Earth was a benign mother during the 20th century, so that we forgot that changes in the physical world are among the most powerful drivers shaping history.  Now we seem to have gone to the other extreme, seeing every change in the physical world as a harbinger of doom.

Here are some antidotes to the nonsense circulating about the Yellowstone supervolcano, from the always reliable USGS.  Odd how so much dreck is circulated on the Internet, when there are these well-written and authoritative reports so easily available.

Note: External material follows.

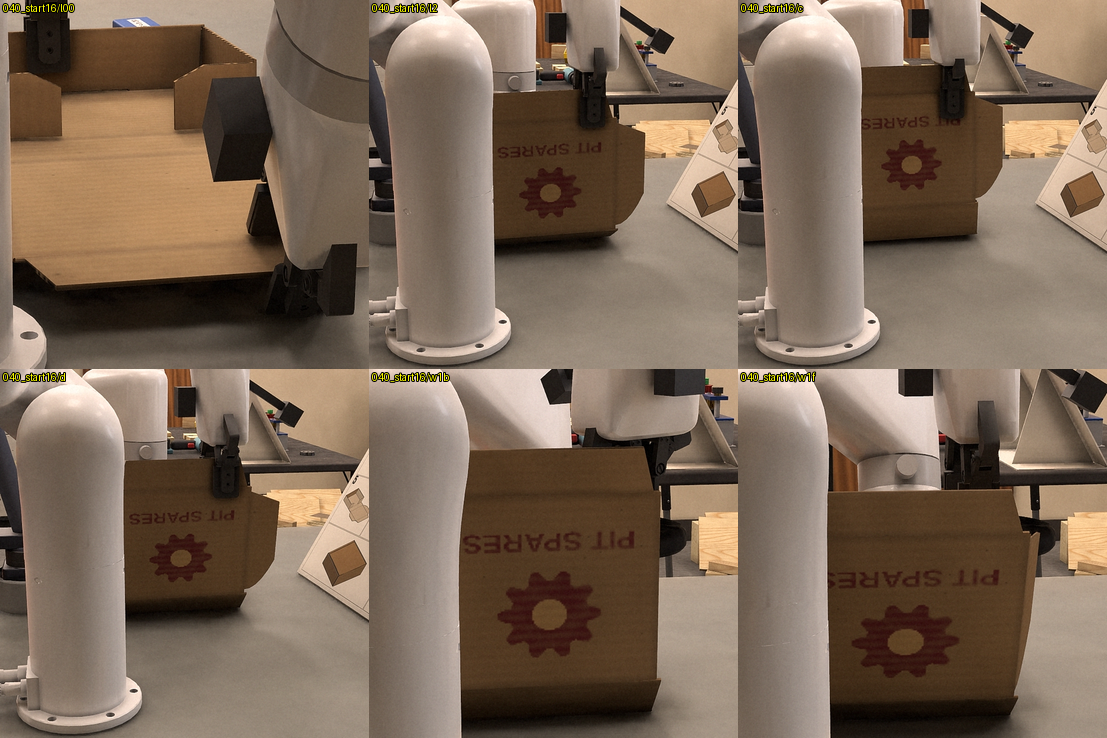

  1. Steam Explosions, Earthquakes, and Volcanic Eruptions – What’s in Yellowstone’s Future?“, USGS Fact Sheet, 2005 — The best briefing I on the subject I have found; excellent graphics.
  2. Preliminary Assessment of Volcanic and Hydrothermal Hazards in Yellowstone National Park and Vicinity“, USGS report, 2007
  3. Yellowstone Lake Earthquake Swarm Summary as of 8 January 2009“, USGS

Excerpt from #3:

The recent swarm is well above typical activity at Yellowstone. Nevertheless it is not unprecedented during the last 40 years of monitoring. Earthquake swarms within the Yellowstone caldera are typical, with magnitudes occasionally ranging above 4.0. The 1985 swarm on the northwest rim of the caldera lasted for three months, with earthquakes up to M4.9 and over 3000 total events recorded.

Excerpt from #2, page 28:

Although the probability of a large caldera-forming eruption at Yellowstone is exceedingly small, it is exceedingly difficult to make a defensible quantitative estimate of that probability. As there have been three such eruptions in about the past 2,100,000 years, there are only two intereruptive periods from which to gauge any additional possible interval between the third and a potential fourth such event.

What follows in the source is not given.